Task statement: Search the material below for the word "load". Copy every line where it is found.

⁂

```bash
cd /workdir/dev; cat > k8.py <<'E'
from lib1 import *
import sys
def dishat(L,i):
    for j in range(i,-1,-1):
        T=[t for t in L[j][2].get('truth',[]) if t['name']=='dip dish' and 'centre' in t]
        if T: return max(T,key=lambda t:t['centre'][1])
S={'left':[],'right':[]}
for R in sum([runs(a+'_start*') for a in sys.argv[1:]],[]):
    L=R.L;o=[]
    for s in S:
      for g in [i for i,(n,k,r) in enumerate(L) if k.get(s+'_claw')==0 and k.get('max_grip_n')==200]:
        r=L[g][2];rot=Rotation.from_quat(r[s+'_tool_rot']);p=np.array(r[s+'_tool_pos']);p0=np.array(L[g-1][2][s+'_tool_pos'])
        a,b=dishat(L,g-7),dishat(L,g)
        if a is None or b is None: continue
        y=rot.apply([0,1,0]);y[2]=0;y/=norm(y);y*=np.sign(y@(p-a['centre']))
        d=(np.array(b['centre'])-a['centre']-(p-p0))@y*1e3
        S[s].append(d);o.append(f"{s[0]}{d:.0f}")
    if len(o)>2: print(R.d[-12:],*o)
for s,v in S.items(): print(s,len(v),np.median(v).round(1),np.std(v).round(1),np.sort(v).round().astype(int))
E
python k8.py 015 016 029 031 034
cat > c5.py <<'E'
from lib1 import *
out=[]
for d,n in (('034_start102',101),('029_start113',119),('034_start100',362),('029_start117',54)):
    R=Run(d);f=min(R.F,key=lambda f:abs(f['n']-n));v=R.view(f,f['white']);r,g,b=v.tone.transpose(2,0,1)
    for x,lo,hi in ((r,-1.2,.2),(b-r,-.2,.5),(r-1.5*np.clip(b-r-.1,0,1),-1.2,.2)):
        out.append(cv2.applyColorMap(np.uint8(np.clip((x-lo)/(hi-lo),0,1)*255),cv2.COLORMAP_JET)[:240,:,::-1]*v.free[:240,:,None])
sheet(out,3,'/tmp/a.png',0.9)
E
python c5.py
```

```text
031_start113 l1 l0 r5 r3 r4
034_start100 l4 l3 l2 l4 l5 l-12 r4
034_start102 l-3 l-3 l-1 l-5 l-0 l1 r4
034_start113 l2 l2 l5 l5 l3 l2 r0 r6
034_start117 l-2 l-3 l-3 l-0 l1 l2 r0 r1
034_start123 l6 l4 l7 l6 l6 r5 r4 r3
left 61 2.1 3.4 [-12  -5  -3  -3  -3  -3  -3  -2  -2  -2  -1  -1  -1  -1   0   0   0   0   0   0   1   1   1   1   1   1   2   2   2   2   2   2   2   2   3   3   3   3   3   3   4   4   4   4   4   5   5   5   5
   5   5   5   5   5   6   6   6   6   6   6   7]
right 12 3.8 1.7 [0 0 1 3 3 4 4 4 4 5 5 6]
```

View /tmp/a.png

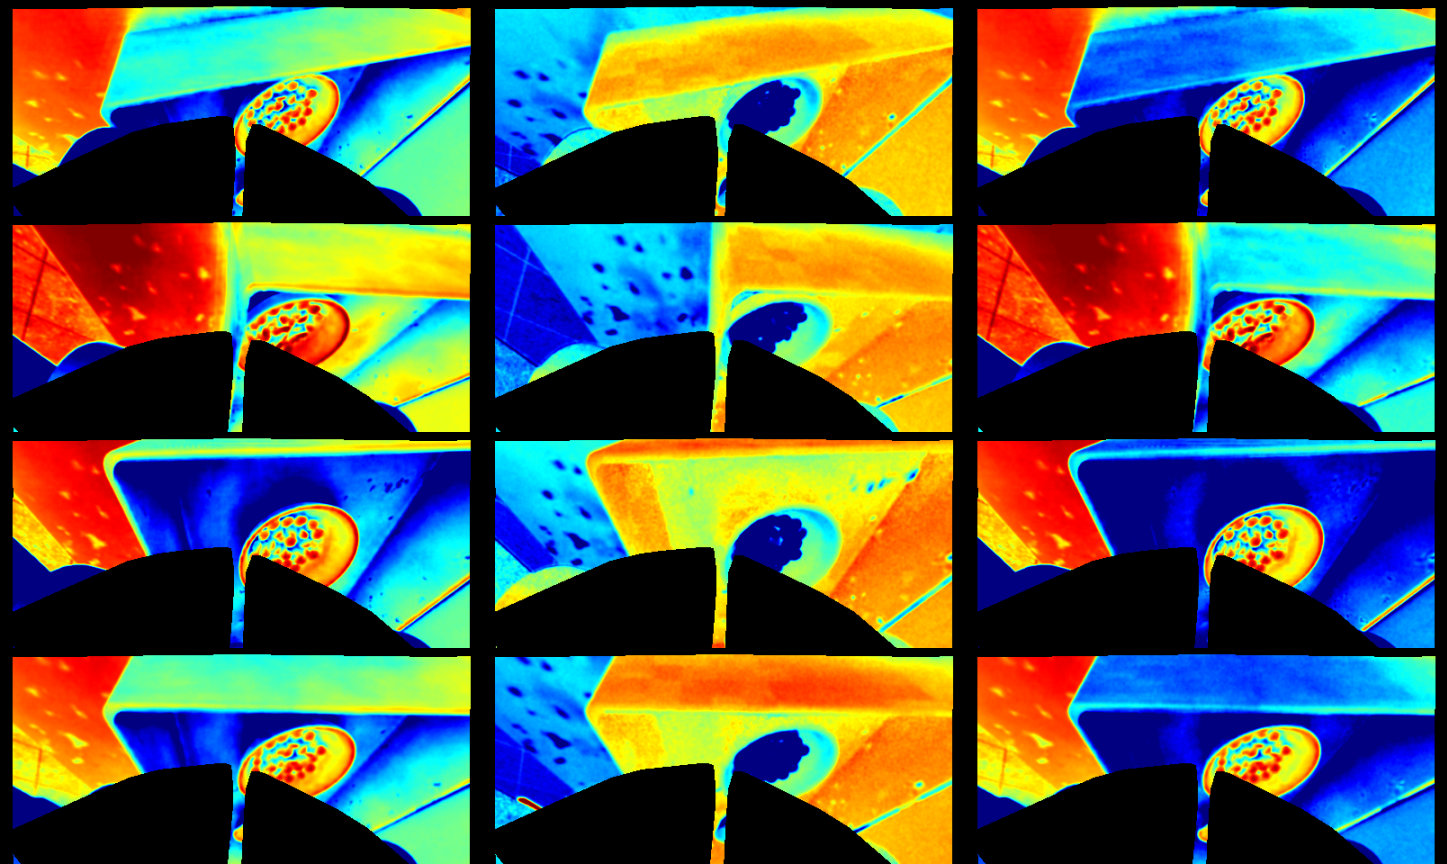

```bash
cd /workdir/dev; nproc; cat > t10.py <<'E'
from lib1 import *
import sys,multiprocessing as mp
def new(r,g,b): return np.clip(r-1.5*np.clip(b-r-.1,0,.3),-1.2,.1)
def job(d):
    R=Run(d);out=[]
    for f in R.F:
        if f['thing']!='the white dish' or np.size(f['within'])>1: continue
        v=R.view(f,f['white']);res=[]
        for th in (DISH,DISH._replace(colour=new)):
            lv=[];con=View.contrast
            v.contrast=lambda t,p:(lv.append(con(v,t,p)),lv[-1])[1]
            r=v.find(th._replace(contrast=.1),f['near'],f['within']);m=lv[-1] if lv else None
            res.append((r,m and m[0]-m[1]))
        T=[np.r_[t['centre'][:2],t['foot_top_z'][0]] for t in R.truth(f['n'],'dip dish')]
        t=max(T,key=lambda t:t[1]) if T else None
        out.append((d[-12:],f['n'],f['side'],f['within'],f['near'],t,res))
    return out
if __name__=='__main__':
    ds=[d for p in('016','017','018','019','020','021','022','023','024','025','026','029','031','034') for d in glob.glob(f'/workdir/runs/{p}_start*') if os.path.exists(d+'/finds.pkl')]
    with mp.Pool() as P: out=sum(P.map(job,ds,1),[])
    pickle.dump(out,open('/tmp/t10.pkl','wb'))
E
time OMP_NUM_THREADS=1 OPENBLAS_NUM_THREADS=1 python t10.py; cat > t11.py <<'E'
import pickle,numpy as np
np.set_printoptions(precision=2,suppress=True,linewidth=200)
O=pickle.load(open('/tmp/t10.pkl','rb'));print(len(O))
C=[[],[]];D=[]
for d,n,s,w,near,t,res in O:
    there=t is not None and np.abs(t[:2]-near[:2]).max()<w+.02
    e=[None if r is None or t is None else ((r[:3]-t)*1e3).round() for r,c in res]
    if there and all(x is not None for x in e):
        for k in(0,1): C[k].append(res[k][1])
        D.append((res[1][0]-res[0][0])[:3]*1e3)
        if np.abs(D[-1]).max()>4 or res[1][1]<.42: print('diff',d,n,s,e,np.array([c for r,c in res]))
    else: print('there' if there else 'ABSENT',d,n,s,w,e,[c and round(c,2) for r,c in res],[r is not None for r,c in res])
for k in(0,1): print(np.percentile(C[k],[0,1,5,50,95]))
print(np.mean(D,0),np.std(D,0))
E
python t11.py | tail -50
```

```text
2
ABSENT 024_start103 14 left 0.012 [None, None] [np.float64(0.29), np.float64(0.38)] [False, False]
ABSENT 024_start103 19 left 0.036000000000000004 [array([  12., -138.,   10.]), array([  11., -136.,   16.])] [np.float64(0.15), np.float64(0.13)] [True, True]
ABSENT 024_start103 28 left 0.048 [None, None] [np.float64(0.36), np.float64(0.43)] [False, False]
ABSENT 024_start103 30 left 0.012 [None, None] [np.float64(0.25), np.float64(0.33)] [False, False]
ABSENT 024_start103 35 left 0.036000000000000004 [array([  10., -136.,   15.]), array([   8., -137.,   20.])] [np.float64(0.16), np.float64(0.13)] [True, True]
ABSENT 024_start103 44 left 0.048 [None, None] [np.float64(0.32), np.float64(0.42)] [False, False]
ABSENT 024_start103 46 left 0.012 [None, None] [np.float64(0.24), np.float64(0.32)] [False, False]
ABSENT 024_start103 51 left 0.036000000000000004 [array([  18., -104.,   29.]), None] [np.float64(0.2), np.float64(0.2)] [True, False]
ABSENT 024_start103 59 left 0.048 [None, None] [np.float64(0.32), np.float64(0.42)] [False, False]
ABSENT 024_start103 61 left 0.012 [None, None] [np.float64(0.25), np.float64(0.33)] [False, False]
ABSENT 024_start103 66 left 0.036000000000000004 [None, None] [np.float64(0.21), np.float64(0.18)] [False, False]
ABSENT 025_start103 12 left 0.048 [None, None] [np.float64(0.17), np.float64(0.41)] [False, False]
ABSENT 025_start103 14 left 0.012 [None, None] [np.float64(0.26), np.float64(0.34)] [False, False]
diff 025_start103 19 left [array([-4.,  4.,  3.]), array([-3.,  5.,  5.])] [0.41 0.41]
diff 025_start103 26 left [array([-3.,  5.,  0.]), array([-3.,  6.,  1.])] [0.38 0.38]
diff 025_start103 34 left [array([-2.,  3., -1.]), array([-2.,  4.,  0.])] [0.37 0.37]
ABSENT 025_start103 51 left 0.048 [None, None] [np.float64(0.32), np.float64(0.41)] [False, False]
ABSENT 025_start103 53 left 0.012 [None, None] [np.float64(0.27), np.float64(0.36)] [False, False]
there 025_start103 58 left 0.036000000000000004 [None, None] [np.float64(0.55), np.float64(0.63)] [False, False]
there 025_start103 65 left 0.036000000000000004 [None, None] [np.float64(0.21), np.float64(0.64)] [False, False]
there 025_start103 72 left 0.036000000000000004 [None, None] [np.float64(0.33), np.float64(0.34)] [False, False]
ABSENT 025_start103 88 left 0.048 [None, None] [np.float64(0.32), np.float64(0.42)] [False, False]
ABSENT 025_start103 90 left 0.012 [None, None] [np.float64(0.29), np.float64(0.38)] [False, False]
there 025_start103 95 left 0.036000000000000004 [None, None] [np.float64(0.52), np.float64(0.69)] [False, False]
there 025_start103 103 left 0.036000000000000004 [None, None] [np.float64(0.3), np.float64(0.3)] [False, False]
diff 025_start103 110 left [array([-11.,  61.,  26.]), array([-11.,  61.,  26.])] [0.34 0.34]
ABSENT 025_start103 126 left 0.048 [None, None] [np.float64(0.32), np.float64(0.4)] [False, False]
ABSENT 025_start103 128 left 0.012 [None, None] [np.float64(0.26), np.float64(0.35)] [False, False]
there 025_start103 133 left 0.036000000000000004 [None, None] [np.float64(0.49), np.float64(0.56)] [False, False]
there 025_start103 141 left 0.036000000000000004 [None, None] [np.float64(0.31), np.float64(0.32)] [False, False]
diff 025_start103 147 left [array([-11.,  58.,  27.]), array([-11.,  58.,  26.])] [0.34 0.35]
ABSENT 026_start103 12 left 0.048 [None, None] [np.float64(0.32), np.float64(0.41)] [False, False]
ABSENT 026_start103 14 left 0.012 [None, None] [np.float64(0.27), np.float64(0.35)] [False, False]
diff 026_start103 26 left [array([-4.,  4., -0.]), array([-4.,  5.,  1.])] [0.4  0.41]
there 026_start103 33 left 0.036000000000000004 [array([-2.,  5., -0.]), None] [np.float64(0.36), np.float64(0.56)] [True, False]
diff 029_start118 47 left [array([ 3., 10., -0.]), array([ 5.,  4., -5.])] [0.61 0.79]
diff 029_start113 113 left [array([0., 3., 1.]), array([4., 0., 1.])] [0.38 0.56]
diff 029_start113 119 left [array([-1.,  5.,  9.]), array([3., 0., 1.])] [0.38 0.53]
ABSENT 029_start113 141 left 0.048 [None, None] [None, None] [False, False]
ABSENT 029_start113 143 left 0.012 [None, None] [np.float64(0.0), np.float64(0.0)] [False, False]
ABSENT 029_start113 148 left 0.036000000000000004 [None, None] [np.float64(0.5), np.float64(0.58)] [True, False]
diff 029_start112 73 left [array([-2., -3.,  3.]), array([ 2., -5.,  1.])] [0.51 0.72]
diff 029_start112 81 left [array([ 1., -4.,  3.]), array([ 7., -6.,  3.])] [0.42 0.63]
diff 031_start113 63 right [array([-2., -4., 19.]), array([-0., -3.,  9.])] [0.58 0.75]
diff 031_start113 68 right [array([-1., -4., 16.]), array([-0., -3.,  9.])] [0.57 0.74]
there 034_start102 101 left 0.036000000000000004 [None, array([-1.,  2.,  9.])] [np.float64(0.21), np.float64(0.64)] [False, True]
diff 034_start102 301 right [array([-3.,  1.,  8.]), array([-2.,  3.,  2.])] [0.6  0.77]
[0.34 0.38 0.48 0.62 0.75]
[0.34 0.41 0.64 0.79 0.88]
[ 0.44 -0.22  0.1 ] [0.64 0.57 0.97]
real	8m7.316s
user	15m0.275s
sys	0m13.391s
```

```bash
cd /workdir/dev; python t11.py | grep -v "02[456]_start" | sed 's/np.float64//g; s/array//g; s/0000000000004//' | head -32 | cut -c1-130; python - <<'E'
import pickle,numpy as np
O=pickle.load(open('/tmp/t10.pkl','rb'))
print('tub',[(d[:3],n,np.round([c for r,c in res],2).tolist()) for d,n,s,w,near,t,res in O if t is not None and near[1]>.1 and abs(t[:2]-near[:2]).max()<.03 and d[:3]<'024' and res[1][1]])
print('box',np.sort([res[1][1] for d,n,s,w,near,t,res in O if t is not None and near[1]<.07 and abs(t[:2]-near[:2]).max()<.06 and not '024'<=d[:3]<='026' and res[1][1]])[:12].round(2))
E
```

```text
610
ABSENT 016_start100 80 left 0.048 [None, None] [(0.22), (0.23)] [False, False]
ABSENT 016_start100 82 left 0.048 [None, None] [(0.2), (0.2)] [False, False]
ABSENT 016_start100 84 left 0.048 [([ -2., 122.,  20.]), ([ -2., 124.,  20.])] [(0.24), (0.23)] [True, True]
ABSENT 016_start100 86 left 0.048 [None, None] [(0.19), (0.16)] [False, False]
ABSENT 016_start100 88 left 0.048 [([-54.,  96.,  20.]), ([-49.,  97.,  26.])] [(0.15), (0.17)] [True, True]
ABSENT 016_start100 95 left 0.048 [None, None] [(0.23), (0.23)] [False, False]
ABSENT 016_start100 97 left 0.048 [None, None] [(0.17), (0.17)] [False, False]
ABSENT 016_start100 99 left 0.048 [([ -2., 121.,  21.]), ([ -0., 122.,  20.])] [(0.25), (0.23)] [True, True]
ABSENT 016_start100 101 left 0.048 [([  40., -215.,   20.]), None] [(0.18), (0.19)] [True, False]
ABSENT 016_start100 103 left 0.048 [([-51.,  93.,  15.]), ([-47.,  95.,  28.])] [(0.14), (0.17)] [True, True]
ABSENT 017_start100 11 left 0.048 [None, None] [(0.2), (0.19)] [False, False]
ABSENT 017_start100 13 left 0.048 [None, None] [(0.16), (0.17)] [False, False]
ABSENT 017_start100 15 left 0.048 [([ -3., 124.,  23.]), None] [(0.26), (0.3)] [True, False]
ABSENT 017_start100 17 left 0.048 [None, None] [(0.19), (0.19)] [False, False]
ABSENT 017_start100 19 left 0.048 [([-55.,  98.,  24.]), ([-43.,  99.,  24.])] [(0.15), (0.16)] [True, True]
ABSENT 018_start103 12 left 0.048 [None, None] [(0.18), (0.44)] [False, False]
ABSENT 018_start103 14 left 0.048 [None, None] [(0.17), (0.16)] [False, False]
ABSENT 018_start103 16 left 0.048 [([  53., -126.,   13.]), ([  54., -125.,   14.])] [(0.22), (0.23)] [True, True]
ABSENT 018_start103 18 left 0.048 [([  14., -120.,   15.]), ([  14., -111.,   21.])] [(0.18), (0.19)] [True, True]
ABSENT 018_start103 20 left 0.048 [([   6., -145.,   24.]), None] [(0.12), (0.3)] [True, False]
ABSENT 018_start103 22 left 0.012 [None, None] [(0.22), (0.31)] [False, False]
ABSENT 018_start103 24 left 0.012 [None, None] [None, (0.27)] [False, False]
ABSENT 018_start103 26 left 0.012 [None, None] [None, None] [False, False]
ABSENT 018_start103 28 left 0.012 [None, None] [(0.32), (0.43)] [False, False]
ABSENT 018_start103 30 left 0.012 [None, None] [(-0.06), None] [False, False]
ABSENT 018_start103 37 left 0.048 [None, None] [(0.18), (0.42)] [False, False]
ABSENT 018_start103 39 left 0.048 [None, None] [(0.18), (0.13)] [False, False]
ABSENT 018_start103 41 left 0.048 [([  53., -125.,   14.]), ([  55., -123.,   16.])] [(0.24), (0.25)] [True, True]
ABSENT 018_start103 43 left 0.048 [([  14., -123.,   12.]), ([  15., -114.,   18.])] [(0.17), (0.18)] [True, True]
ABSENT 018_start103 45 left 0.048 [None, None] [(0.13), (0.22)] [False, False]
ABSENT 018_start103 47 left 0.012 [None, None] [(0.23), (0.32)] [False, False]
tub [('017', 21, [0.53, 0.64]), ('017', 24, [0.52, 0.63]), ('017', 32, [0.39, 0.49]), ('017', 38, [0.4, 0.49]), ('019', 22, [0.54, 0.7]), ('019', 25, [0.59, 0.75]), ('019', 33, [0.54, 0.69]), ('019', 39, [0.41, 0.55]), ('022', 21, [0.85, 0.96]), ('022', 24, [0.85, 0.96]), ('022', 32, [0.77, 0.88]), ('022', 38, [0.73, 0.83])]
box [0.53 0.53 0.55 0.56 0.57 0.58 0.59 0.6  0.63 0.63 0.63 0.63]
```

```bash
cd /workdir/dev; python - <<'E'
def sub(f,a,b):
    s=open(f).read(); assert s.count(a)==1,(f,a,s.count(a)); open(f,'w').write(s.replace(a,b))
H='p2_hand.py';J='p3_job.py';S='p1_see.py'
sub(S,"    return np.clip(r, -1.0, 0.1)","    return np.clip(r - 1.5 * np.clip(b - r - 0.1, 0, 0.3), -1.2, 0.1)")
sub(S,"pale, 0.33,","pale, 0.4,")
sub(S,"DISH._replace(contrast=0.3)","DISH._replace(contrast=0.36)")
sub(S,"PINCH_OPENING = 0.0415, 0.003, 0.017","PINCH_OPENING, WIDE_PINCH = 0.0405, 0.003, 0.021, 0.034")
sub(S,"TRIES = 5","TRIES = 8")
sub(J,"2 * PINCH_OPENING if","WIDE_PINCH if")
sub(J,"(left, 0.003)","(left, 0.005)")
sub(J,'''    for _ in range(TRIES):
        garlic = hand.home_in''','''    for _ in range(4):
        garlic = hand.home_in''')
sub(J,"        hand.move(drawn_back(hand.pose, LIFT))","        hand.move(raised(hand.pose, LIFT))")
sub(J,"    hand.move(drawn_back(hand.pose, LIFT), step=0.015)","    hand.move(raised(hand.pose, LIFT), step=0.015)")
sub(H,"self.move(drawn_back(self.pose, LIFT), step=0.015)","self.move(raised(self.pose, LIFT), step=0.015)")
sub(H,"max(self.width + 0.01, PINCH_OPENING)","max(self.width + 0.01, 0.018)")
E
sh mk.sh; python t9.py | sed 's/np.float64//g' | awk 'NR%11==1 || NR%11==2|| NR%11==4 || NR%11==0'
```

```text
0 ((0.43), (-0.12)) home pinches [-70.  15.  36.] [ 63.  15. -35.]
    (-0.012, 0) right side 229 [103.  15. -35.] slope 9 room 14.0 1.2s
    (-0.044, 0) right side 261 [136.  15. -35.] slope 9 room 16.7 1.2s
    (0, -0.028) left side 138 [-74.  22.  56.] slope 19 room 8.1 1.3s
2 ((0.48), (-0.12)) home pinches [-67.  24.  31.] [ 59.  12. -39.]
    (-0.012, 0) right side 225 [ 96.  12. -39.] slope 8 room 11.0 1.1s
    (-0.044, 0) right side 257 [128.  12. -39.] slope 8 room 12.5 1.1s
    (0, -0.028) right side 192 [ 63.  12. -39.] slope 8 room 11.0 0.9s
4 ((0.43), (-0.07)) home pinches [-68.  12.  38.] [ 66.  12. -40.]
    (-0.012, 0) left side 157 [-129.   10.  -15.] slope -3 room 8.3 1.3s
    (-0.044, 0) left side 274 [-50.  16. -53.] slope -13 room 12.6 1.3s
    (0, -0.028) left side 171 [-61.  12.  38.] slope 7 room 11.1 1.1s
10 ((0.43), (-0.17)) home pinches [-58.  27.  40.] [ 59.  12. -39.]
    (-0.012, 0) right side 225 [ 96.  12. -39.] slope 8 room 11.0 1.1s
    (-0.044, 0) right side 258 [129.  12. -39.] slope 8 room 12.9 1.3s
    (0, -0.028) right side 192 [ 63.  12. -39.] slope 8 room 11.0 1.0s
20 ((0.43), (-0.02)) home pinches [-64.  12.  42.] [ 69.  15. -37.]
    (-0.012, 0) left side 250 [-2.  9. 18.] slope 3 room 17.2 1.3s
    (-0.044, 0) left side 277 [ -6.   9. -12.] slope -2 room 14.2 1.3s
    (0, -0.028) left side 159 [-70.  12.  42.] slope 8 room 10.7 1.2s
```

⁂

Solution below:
O=pickle.load(open('/tmp/t10.pkl','rb'));print(len(O))
O=pickle.load(open('/tmp/t10.pkl','rb'))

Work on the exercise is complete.